Figure 4: Using the ADRV9009 integrated transceiver to integrate the receive channel can reduce the noise spectral density and improve the dynamic range.
In addition, after aligning the phase and integrating multiple integrated transceiver channels, the phase noise of the phased array system can be improved. From the measurement results shown in the top three curves of Figure 5, it can be seen that the phase noise performance is improved after 8 channels are combined using the internal LO of 4 integrated transceiver ICs. To repeat it again, when there are 4 different and uncorrelated LOs, when increasing from 1 transmission channel to 8 transmission channels, the phase noise will increase by 6dB. Increasing the number of channels will further increase the phase noise of the phased array radar system. Alternatively, an external LO can be injected into each sub-array composed of N TRx integrated transceivers, and the initial phase noise can be improved from the sub-array level (as shown by the blue curve in Figure 5). However, in this way, since the elements in the sub-array all share the same LO source, they are related to each other, so it is impossible to provide channel aggregation improvement in the sub-array by themselves. For the external LO phase noise data shown in Figure 5, an R&S SMA100B signal generator is used as an external LO source.
Figure 5: When using internal LO, integrating multiple ADRV9009 transmit channels can improve system-level phase noise performance. Injecting an external LO will improve the initial phase noise of the sub-array.

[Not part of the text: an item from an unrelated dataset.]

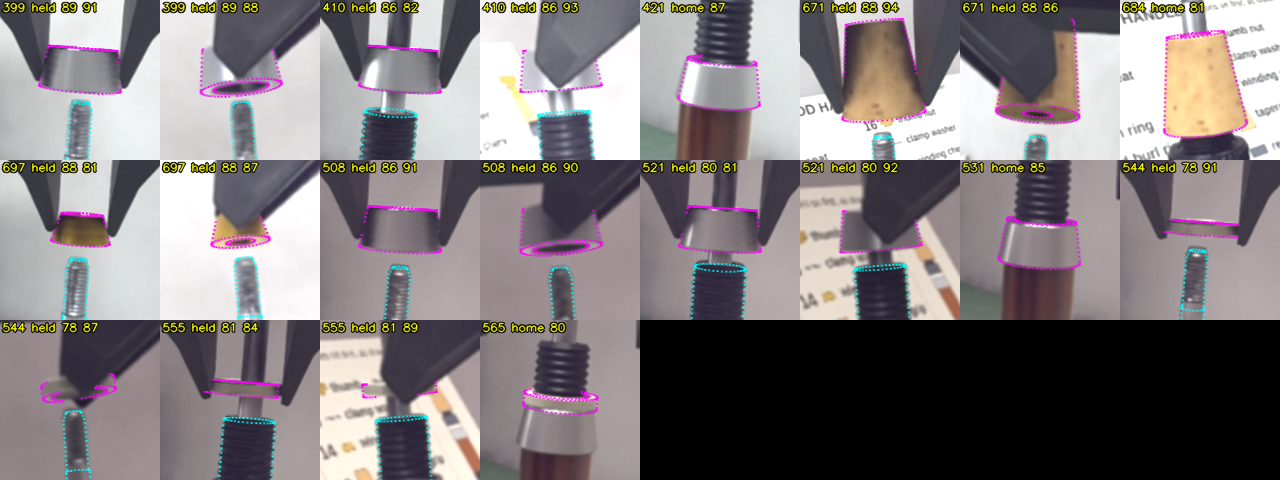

Integrated DSP features (such as NCO, digital phase shifter, and DUC/DDC) allow the implementation of baseband phase shift and frequency shift in the digital domain, which in turn allows the implementation of digital beams in multi-channel, integrated transceiver-based phased array radar systems Shaping. After integrating multiple functions into a single IC, the system can now use integrated transceivers to achieve antenna lattice spacing in many related phased array applications. Using more transceivers to increase the number of channels can generally narrow the beam, but will result in a larger system. However, now that multiple functions are integrated into a single IC, the proportion of the system becoming larger is still smaller than in the past. After using MATLAB® to simulate the radiation pattern, Figure 6 shows how the beam narrows when the number of channels is increased from 8 to 1024, and how the theoretical lobe amplitude becomes deeper. The actual power zero point will be determined in the antenna design.
in conclusion
Integrating multiple digital and analog functions in a single IC can realize a smaller phased array radar system. These systems support the implementation of digital beamforming and hybrid beamforming, depending on the system specifications. It has been proven that system-level performance improvements can be achieved using ADI's ADRV9009. These integrated devices allow many new systems to use the same hardware to run multiple applications.